Face à l’industrie, de nombreuses voix ont toutefois salué le nouveau report du vote, et ce y compris au Luxembourg.
L’eurodéputé luxembourgeois Claude Turmes (Verts/ALE) a réagi par voie de communiqué en se félicitant de voir que certains gouvernements "prenaient au sérieux les préoccupations des citoyens". Selon lui, la campagne menée contre le glyphosate commence à porter ses fruits alors qu’il est "évident que la Commission et l’industrie agro-chimique veut le renouvellement de l’autorisation à tout prix". Il a une nouvelle fois appelé Jean-Claude Juncker à revoir en profondeur la proposition de la Commission en tenant compte des voix critiques qui s’élèvent au Parlement européen, dans les Etats membres et dans la société civile.
Le député Gérard Anzia (Déi Gréng), a salué pour sa part "une importante victoire d’étape". "La Commission Juncker ne peut plus ignorer la résistance de la société", estime le député luxembourgeois qui espère que ce nouveau report va encourager d’autres Etats membres à rejoindre les pays qui s’opposent au glyphosate.
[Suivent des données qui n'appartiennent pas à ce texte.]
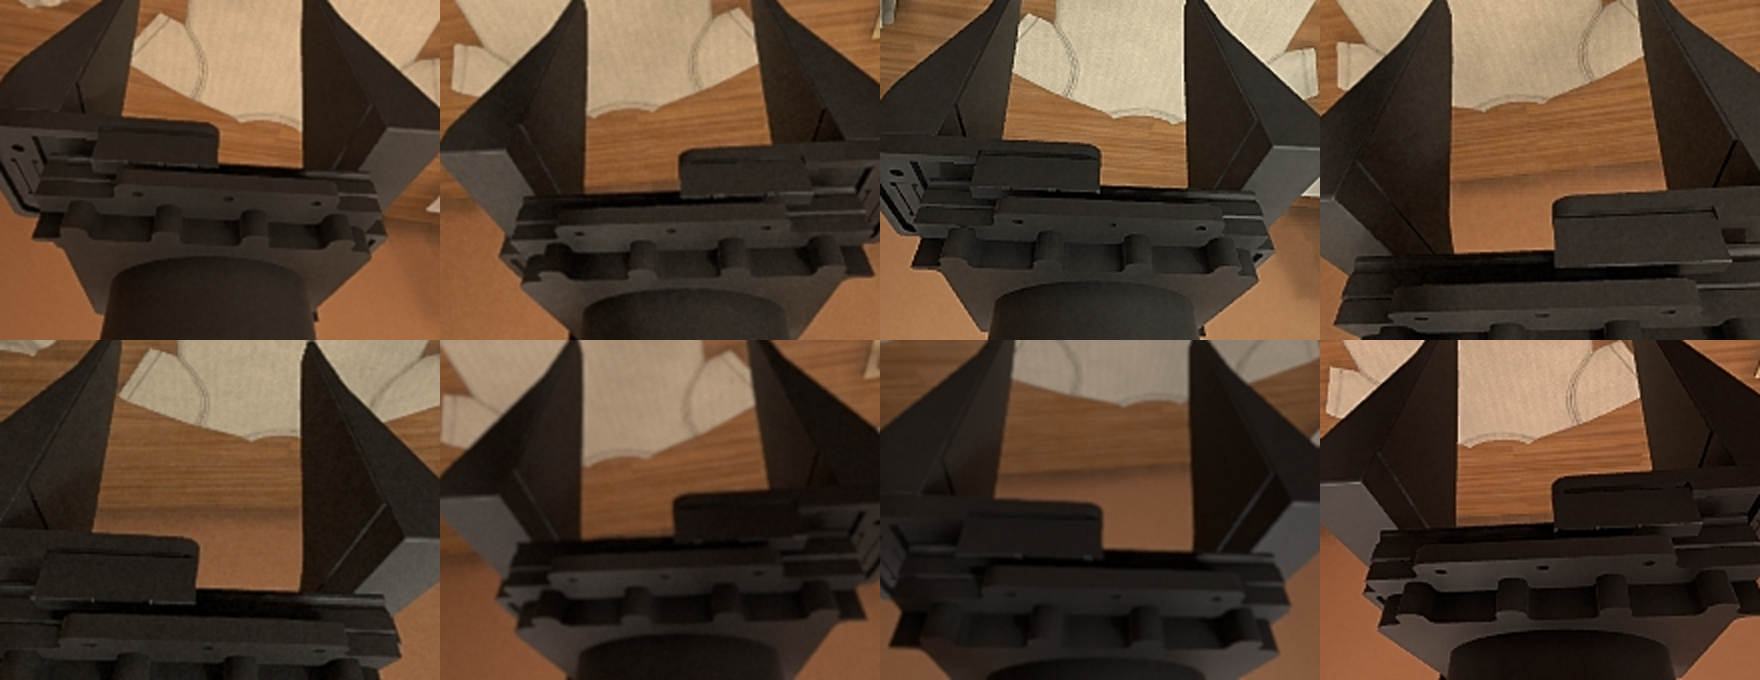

Comme Fernand Etgen, Gérard Anzia plaide pour une réforme urgente des procédures d’autorisation : l’enjeu est selon lui de limiter de façon drastique l’influence du lobby de l’agrochimie. "Il n’est pas possible que les autorités chargées de donner les autorisations se basent sur des études qui ne sont pas publiques pour évaluer les risques sur la santé publique", dénonce en effet le député. Il fait référence à trois études clés citées dans le rapport de l'EFSA et qui sont inaccessibles au grand public. Le commissaire Vytenis Andriukaitis avait d’ailleurs demandé début avril au président du GTF de publier ces documents afin de "faciliter la procédure en cours".